Cette combinaison renforce la gouvernance locale et favorise la démocratie tout en respectant le


principe de libre administration et en adhérant à la constitution.

B) – Des conséquences agréables

La Grande-Bretagne n'a pas connu de processus de décentralisation comparable à l'Espagne, l'Italie et la


France, car le Royaume-Uni est essentiellement un État unitaire. Cependant, l'Écosse, le Pays de Galles
et l'Irlande du Nord ont des degrés variables d'autonomie, notamment des pouvoirs législatifs délégués,
et ils ont vu des résultats positifs grâce à ces processus d'autonomie. La décentralisation en Espagne a
permis de reconnaître et de promouvoir les cultures et les langues régionales, telles que le catalan, le
basque et le galicien. Les communautés autonomes gèrent des domaines tels que l'éducation, la santé
et le développement économique, ce qui a permis une meilleure adaptation aux besoins locaux. Par
suite, les citoyens ont un rôle plus actif dans la prise de décisions locales, renforçant ainsi la participation
politique.
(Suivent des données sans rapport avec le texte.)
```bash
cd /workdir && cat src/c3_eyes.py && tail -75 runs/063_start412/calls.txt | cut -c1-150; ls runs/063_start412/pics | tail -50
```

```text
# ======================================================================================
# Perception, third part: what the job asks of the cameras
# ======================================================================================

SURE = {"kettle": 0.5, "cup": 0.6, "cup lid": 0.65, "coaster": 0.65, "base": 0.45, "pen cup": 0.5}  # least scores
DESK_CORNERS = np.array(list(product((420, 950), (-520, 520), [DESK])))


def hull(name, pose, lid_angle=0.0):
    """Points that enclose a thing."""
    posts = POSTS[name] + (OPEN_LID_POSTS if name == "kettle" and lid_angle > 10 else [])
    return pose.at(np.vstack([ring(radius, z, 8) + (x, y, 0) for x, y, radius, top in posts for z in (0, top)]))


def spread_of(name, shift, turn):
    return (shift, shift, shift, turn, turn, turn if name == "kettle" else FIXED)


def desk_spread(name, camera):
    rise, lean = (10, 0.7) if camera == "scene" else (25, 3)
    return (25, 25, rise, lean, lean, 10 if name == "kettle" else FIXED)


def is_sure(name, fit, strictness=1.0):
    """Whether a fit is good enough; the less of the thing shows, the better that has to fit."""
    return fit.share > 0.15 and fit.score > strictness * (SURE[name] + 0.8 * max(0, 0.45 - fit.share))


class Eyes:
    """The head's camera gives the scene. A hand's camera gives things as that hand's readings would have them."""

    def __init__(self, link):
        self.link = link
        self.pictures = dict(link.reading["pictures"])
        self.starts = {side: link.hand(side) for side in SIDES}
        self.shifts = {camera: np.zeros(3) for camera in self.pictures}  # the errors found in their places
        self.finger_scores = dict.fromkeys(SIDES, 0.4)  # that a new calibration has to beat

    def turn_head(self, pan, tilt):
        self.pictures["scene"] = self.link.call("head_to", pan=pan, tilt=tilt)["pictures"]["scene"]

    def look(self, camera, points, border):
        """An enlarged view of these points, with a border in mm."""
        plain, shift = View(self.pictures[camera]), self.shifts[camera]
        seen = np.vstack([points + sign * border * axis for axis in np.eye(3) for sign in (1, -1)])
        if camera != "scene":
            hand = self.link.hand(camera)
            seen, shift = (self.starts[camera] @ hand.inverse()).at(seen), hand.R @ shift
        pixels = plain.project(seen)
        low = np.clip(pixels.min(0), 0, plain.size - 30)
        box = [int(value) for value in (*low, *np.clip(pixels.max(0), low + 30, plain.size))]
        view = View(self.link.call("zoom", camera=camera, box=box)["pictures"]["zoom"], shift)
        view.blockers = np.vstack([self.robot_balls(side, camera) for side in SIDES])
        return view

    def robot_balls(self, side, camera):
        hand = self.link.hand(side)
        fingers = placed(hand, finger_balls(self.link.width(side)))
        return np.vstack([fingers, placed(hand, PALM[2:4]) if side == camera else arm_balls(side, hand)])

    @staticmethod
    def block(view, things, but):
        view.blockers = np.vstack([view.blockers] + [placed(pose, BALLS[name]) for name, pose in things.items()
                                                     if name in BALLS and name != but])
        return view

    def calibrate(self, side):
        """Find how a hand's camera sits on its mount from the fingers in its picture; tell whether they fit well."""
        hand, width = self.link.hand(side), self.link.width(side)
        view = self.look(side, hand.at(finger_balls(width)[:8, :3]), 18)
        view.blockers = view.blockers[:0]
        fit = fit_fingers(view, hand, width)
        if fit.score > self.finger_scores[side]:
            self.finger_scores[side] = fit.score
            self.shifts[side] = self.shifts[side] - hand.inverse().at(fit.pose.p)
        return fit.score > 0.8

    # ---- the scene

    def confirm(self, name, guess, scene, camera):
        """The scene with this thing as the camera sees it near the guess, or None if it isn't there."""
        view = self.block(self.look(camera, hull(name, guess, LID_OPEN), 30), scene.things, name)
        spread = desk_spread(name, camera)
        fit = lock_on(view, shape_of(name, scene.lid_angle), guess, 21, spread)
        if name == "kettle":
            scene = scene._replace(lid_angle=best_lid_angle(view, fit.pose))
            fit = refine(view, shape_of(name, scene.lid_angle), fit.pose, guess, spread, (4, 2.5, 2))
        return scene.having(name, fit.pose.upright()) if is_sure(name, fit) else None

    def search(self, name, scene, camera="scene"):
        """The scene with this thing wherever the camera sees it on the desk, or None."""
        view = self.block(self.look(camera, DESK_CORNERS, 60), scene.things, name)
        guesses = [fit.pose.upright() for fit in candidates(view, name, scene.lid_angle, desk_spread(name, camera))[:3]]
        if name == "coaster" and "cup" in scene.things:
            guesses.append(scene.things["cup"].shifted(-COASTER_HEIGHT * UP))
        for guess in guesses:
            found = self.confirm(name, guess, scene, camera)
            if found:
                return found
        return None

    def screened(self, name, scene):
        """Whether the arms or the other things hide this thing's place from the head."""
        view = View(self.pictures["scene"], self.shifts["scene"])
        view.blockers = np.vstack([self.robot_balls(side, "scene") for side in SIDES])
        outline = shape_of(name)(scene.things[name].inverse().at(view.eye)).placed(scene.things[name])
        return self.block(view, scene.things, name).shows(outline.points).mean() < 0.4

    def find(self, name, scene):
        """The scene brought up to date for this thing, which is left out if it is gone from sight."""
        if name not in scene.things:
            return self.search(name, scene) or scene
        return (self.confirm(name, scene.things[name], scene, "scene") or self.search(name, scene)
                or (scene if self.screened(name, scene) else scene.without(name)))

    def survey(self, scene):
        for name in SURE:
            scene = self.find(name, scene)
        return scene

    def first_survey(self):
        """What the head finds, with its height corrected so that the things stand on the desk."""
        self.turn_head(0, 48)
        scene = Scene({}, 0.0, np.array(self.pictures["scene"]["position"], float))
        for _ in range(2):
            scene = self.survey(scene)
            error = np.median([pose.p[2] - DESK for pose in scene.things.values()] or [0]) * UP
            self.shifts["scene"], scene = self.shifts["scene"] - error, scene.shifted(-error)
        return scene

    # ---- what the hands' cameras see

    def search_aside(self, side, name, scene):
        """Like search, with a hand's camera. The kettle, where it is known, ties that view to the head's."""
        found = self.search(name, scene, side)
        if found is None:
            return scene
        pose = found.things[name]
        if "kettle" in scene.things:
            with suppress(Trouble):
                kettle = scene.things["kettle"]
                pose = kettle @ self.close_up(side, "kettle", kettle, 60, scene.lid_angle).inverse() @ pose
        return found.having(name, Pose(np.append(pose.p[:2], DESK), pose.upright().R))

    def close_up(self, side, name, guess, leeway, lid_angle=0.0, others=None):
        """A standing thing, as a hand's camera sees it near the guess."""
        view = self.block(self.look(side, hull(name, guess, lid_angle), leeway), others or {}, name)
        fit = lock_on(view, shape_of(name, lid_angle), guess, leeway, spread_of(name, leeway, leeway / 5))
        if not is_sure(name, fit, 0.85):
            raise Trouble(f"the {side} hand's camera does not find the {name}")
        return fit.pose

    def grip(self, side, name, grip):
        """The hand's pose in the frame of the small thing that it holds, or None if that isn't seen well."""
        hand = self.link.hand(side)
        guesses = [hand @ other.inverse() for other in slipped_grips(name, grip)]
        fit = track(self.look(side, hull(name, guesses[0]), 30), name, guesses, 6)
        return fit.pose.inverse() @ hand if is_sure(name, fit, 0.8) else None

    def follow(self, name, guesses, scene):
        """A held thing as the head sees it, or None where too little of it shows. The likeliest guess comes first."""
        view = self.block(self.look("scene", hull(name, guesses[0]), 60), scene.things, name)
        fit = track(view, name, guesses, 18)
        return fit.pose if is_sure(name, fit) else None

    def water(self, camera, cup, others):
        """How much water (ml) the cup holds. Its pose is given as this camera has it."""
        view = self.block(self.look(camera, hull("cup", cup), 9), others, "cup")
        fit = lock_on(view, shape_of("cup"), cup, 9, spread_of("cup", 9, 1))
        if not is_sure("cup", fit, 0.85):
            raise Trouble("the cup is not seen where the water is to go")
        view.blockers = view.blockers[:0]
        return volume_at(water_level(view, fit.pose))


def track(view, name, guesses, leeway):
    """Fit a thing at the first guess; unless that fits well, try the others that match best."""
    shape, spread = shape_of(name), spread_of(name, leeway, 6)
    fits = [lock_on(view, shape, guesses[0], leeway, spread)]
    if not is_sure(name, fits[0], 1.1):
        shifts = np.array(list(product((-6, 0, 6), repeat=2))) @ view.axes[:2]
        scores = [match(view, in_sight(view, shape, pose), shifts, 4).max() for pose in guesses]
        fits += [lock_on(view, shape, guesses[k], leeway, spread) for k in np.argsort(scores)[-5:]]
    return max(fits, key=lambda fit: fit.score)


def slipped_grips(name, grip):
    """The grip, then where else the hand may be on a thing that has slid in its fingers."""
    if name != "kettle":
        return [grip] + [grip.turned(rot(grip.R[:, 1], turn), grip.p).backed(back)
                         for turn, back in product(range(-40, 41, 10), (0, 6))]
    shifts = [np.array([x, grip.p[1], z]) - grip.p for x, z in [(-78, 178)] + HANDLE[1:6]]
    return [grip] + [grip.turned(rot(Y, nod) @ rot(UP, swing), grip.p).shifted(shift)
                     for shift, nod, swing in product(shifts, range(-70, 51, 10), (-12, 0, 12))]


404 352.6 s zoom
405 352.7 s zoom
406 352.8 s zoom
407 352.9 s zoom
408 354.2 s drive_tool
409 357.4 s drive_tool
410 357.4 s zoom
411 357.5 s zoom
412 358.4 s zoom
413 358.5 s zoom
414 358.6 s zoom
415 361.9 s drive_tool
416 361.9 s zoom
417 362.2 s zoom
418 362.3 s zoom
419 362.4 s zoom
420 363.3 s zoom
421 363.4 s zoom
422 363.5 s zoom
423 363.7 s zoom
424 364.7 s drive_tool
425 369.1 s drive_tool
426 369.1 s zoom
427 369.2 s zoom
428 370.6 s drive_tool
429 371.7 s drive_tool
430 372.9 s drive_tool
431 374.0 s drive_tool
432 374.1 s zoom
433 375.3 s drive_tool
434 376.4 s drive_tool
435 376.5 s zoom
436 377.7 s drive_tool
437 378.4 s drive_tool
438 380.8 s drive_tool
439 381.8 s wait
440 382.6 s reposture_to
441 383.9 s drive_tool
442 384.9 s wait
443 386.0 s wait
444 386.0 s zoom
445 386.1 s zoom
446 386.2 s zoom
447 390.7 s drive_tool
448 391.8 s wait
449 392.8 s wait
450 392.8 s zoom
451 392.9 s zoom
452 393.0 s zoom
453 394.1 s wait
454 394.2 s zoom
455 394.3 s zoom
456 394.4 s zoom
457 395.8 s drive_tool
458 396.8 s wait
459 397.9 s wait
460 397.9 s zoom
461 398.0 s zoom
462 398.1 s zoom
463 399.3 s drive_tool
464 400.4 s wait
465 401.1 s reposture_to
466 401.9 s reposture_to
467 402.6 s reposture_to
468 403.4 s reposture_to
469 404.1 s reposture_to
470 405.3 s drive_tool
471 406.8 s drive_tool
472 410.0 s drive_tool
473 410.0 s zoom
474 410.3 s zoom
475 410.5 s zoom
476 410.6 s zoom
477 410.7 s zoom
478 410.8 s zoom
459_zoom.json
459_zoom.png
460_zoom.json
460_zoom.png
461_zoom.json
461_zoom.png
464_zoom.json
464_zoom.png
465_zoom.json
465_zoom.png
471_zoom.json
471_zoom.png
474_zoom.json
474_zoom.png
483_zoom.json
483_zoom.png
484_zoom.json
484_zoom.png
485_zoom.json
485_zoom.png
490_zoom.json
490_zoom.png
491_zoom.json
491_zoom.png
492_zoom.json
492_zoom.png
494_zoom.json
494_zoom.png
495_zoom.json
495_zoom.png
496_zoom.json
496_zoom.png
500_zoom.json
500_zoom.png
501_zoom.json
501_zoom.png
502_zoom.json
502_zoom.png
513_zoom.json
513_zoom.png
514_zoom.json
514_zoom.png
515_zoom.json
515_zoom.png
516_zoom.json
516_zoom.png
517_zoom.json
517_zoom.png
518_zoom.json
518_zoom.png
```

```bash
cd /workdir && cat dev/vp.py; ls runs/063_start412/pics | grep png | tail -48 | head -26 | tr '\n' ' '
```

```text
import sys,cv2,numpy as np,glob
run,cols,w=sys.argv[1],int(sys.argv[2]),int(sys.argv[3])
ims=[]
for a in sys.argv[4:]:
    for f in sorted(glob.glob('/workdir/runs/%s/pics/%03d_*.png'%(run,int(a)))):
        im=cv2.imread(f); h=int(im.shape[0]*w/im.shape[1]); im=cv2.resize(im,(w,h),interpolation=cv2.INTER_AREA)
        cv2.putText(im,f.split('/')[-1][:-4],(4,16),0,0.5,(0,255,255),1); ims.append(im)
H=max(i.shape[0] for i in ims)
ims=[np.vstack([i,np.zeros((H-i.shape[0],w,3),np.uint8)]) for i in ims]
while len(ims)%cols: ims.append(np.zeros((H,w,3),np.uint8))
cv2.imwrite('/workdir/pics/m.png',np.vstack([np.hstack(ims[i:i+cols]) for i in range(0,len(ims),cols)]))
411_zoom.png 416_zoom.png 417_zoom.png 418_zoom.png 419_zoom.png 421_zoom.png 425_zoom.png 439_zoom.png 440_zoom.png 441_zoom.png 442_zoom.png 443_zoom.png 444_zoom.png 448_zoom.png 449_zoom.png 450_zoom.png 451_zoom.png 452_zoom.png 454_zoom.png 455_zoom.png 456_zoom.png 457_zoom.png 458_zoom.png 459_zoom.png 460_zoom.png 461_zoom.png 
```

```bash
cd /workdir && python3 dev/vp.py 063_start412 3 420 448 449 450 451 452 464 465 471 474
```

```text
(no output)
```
En Italie, la décentralisation a contribué à la reconnaissance et à la préservation des identités
culturelles et linguistiques dans les régions italiennes qui sont à présent autonomes et ont la possibilité
de gérer leurs services publics locaux, ce qui a amélioré la qualité de ces services. Ainsi que certaines
régions ont profité de la décentralisation pour mettre en place des politiques de développement
économique spécifiques à leurs besoins. Alors qu’en France, la décentralisation a permis aux citoyens
d'interagir plus directement avec leurs élus locaux et d'influencer les politiques locales ce qui a favorisé
une gestion plus efficace des services publics locaux, en permettant une adaptation aux besoins
spécifiques des régions, et une meilleure valorisation des différentes communautés en reconnaissant
leurs spécificités culturelles et économiques.
En conclusion, la décentralisation est une reforme indispensable pour améliorer et garantir un bon
fonctionnement de l’état, qui à son tour, s’assure de la légalité et constitutionnalité des décisions des
entités locales. Cette approche n’est d’aucune façon menaçante en ce qui concerne l’unité de l’état
puisqu’un changement de constitution est presque impossible.